On the extreme desert landscape in the far reaches of Twentynine Palms, unforgiving gusts of wind sandblast a pair of paintings mounted to a metal-frame structure near a jackrabbit homestead cabin. Meanwhile, the Salton Sea shantytown of Bombay Beach bustles as about 200 artists innovate, create, and perform. And five artists from Los Angeles and the desert are finishing their work for an installation opening April 7 on a raw plot of land in Joshua Tree.
This is not your grandparents' desert art scene. It’s off the grid and site-specific. It’s strange, unwieldy, and kind of trippy. You need to know little if anything about art to appreciate this work, but you might want a four-wheel drive to go see it.

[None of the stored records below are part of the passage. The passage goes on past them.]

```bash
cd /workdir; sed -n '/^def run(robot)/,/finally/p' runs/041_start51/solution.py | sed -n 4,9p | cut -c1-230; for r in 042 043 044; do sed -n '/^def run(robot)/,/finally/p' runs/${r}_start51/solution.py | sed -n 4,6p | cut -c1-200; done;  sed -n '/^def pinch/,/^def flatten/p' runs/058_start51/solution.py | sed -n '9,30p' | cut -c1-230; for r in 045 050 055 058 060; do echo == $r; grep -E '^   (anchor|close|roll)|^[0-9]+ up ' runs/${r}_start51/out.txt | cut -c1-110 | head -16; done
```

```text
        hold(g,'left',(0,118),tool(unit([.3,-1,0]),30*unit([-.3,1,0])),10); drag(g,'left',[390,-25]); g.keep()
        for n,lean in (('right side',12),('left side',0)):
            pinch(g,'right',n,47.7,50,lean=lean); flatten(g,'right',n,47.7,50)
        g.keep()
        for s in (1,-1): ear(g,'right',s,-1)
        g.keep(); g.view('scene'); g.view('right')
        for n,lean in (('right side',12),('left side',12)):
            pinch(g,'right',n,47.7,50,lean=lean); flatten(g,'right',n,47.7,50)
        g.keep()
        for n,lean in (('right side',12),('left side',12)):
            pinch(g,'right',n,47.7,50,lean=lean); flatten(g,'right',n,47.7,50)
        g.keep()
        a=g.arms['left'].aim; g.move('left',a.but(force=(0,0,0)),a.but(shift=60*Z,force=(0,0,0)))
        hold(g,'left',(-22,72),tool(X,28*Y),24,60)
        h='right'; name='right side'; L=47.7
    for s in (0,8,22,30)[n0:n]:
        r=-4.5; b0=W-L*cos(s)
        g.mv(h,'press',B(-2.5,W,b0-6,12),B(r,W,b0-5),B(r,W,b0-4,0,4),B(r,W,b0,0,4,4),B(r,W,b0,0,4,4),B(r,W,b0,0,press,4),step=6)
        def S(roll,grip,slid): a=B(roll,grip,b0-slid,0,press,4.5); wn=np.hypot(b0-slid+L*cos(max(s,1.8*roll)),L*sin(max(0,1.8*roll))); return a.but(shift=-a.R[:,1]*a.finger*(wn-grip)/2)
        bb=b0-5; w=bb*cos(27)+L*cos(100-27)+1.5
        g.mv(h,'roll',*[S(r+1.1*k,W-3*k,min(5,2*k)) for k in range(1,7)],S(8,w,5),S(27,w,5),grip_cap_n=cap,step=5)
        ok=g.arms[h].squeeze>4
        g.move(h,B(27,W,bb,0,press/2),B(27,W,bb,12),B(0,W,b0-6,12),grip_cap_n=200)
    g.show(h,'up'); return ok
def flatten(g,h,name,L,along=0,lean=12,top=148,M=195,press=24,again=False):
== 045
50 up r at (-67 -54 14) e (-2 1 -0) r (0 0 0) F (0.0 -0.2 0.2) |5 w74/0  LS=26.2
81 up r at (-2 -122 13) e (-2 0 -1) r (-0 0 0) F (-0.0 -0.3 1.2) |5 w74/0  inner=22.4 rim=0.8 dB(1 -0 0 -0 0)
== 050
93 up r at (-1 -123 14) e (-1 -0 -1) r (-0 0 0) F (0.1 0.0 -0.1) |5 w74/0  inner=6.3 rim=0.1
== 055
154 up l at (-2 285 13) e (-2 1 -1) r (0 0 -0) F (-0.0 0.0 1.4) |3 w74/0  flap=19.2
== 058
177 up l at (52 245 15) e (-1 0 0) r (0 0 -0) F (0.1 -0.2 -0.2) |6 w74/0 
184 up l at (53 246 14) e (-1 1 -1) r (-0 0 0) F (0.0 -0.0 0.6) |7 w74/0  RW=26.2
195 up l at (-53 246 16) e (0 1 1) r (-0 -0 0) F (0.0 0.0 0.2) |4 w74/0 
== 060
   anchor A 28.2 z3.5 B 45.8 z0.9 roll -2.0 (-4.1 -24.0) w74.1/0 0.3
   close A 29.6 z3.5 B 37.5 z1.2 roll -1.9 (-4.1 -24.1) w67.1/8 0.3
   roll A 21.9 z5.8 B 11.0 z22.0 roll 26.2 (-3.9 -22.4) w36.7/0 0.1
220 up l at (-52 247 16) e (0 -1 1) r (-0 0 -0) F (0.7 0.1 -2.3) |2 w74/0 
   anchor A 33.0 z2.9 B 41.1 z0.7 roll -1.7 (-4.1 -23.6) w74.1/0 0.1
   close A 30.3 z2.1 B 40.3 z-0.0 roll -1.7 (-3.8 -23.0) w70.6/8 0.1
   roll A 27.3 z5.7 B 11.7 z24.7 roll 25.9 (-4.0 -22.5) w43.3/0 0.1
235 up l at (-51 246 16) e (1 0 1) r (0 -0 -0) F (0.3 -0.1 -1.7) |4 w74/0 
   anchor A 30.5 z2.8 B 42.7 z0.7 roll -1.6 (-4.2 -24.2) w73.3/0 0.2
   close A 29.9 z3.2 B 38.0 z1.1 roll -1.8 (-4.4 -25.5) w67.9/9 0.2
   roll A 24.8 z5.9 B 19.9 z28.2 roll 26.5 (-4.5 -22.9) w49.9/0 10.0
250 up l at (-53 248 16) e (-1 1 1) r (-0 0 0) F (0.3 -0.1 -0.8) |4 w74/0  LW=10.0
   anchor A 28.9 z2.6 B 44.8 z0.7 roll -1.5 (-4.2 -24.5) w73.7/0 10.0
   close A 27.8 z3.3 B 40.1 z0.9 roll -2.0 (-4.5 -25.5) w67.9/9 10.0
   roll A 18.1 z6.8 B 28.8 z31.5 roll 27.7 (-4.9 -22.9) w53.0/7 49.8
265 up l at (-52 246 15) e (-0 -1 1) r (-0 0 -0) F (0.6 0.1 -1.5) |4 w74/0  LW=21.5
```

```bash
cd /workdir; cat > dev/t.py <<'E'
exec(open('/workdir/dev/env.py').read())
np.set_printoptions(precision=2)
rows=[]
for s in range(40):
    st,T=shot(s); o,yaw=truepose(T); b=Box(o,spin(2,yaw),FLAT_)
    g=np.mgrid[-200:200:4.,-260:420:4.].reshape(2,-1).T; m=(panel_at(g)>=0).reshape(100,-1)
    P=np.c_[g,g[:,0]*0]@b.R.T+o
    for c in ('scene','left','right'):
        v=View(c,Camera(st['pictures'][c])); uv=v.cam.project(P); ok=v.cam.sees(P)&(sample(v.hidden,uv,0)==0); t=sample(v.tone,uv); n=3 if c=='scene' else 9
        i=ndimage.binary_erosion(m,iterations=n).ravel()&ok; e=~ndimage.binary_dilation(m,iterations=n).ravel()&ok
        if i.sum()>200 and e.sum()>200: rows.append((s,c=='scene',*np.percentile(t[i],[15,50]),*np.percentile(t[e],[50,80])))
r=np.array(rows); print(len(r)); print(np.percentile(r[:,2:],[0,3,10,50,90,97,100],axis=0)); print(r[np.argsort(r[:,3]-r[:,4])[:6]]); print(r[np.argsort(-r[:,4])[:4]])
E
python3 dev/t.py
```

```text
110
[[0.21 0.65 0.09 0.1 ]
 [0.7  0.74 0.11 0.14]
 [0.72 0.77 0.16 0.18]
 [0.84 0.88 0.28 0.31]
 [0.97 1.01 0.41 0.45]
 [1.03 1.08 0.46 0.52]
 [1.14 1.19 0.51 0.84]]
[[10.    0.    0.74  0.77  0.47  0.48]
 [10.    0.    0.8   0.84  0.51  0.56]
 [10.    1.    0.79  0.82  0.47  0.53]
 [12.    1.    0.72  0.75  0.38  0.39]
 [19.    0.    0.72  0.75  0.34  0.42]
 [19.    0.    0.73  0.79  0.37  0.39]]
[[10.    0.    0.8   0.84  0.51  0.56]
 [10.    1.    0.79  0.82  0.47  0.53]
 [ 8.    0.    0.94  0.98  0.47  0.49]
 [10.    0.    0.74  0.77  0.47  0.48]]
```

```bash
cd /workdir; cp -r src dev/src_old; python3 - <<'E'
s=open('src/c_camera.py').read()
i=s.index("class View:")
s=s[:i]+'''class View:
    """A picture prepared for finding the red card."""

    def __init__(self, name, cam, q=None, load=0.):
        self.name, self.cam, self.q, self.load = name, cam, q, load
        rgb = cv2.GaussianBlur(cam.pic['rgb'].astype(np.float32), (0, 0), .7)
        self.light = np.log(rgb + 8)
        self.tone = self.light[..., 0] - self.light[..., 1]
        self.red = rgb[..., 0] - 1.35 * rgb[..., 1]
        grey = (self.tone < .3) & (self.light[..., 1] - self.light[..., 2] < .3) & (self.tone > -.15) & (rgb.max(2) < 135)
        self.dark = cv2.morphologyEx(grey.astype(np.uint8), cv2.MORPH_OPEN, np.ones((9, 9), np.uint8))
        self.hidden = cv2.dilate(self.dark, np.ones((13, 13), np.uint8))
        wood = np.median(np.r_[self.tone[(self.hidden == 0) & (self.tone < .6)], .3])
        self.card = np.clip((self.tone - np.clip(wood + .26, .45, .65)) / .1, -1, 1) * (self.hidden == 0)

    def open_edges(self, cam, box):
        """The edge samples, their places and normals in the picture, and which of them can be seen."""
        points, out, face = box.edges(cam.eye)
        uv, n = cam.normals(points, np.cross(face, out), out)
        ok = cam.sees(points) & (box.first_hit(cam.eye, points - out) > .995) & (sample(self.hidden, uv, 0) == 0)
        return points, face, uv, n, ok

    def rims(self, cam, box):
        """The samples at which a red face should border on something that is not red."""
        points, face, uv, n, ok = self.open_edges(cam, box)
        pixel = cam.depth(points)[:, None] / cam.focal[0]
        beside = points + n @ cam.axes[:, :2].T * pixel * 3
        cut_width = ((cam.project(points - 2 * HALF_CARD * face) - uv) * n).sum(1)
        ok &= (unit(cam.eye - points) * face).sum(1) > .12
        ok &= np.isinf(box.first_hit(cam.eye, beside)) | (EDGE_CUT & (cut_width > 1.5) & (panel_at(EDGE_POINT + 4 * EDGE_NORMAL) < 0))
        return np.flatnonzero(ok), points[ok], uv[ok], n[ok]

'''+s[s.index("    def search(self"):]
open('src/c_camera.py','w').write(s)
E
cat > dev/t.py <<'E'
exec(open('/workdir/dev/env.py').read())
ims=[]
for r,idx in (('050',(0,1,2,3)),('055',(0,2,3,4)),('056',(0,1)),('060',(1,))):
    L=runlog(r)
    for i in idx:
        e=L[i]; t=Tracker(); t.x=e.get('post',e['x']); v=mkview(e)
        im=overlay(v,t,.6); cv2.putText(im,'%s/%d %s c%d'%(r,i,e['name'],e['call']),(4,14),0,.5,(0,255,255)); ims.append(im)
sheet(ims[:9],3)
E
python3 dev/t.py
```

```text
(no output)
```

High Desert Test Sites has been curating site-specific art since 2002, and in the Coachella Valley, last year’s Desert X was an instant hit among locals and visitors. Art like this wants to connect with people and place. They want you off your couch, exploring the desert, and discovering different ways to look and see.
Land and sky frame a selection of artworks in The Magic Hour, a series of six-week exhibitions on their jackrabbit homestead property on a mesa in Twentynine Palms. L.A.-based artists Alice Wang and Ben Tong erected a modular metal bar structure that holds artworks on the landscape. The first exhibition, No. 1, continues through April 22 and features paintings, sculpture, and textile works by Gracie Devito, Patricia Fernandez, Anne Guro Larsmon, Shana Lutker, and Sarah Rara. Visit from sunrise to sunset seven days a week.
PHOTOGRAPH BY STEVEN BILLER
Most of the artwork created for the third Bombay Beach Biennale — whose tongue-in-cheek title pokes fun at elite art biennials around the world — was removed after the three-day event in March. But there’s still plenty to see, including The Bombay Beach Drive-In, The Hermitage Museum (go to Ski Inn to request a tour), and Angler Grove, which artist Randy Polumbo describes as “a psychedelic human terrarium in the bones of a dilapidated bachelor pad.”
PHOTOGRAPH BY TAO RUSPOLI
Bombay Beach street activity includes musical performances.
The event featured performances at the Bombay Beach Opera House (another permanent installation), as well as concerts, lectures, and film screenings. But organizers want the artwork to bring year-round attention to the Salton Sea and transform this 600-acre town — the lowest in the U.S., at 223 feet below sea level — into a cultural destination.
The wave of site-specific installations continues with the April 7 opening of Available to All in Joshua Tree. Organized by Rough Play Projects, a spinoff of a L.A. collective, the exhibition was conceived on the idea of a lighthouse, a beacon of hope amid a political fight over the proposed wall on the U.S.-Mexico border. Five artists — Adam Berg, Kellan Barnebey King, Chris Sanchez (a.k.a. Kas Infinite), Aili Schmeltz, and Stefanie Schneider — have created individual works on a raw plot of land owned by Rough Play cofounder Elizabeth Tinglof. A sixth artist, Sarah Vanderlip of L.A., will add an installation to the site for an Earth Day event April 22 with Mojave Desert Land Trust. Available to All is located at 60461 Chollita Ave. in Joshua Tree.